Horses' mobile ears are 'communication tool'
- Published
Very mobile ears help many animals direct their attention to the rustle of a possible predator.
But a study in horses suggests they also pay close attention to the direction another's ears are pointing in order to work out what they are thinking.
Researchers from the University of Sussex say these swivelling ears have become a useful communication tool.
Their findings are published in the journal Current Biology.

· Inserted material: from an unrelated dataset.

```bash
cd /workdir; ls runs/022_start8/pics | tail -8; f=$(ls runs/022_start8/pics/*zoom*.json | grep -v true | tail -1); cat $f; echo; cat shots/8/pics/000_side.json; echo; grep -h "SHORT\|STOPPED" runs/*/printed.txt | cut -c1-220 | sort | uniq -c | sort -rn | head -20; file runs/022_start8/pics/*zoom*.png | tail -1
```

The research team studies animal behaviour to build up a picture of how communication and social skills evolved.
"We're interested in how [they] communicate," said lead researcher Jennifer Wathan.
"And being sensitive to what another individual is thinking is a fundamental skill from which other [more complex] skills develop."
Ms Wathan and her colleague Prof Karen McComb set up a behavioural experiment where 72 individual horses had to use visual cues from another horse in order to choose where to feed.
They led each horse to a point where it had to select one of two buckets. On a wall behind this decision-making spot was a life-sized photograph of a horse's head facing either to left or right.
In some of the trials, the horses ears or eyes were covered.
If the ears and eyes of the horse in the picture were visible, the horses being tested would choose the bucket towards which its gaze - and its ears - were directed.
If the horse in the picture had either its eyes or its ears covered, the horse being tested would just choose a feed bucket at random.
Like many mammals that are hunted by predators, horses can rotate their ears through almost 180 degrees - but Ms Wathan said that in our "human-centric" view of the world, we had overlooked the importance of these very mobile ears in animal communication.
"It seems there's something in the visual cues - from both the eyes and the ears - that are really important," she told BBC News.
"Horses have quite rich social lives and relationships with other horses, so they're a good species to look at this in.
"And the more we look at communication across different species, the more we can consider what might have promoted the evolution of sophisticated communication and social skills."